In Part One of this series, I outlined how my entry into a career in Social Care has given me a career path from working frontline ‘in the trenches’, through mid-level management and all the way into top level governance in the sector as an Executive.

Not many other sectors give you such an opportunity for a pathway for both professional development and personal growth; as well as opportunities to progress swiftly into Leadership roles.

The Frontline ..where leaders are made….

In my first role as a Social Care Worker, I experienced the 70-20-10 Rule of learning & development. Simply put, this means that 70% of our learning happens through doing, 20% through observing others, and 10% happens through education and training.
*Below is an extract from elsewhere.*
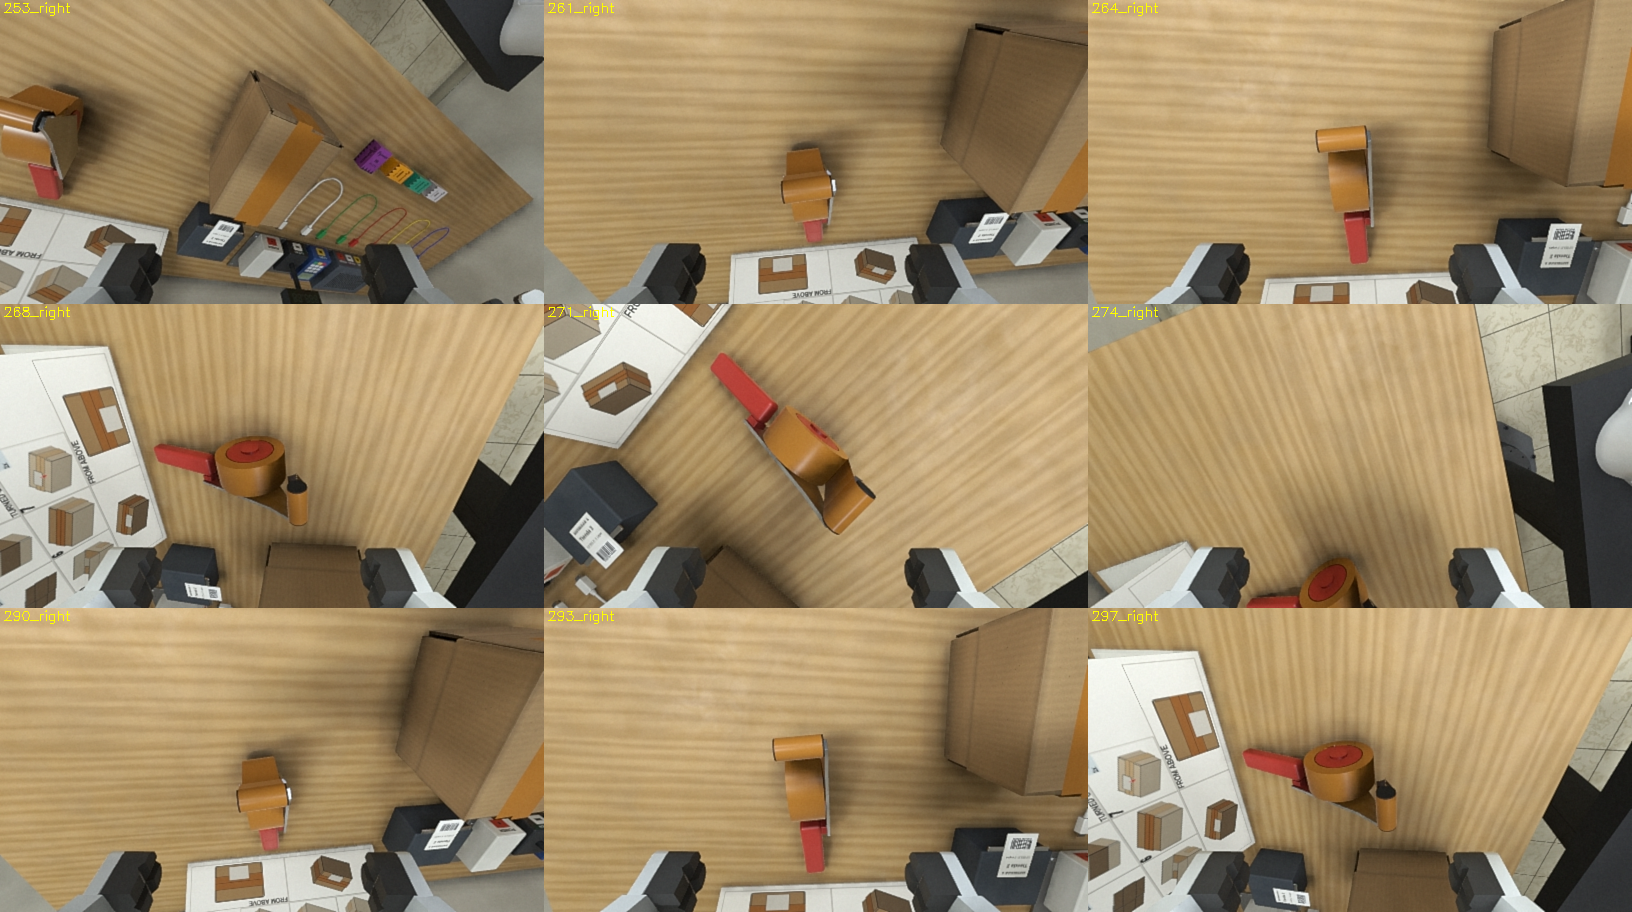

70% of our learning happens through doing

This is where all or most of my learning occurred, by spending time with each individual and their family, through what’s called the “Discovery Process”. I immersed myself into the lives of all those we were supporting and their families. 

This is a genuine and authentic approach towards building deep and meaningful relationships by getting to know each person as an ‘individual’, finding out about their journey, their stories, their visions and – a big part – their networking communities.

20% of our learning happens through observing others…

I was lucky in the early days to have two really experienced colleagues in the owner of the organisation, and another social care worker who between them had been there, worn the t-shirt. I learned so much by just observing how to speak and connect with each young person(s) we had the privilege to partner with along their journey. And we must remember it really is just that; a ‘privilege’ to do what we do; we have the opportunity every day to positively impact the lives of others.

10% of our learning happens through education/training… 

I was lucky that the owner of the organisation encouraged and supported me through a part-time course with the Open Training College (OTC); I got to learn the theories, practices and fundamentals behind the frameworks of social care giving me a solid foundation to put my learning into practice, while at the same time furthering my professional skills and personal development along the way. 

All of which have helped me to become the person I am the today.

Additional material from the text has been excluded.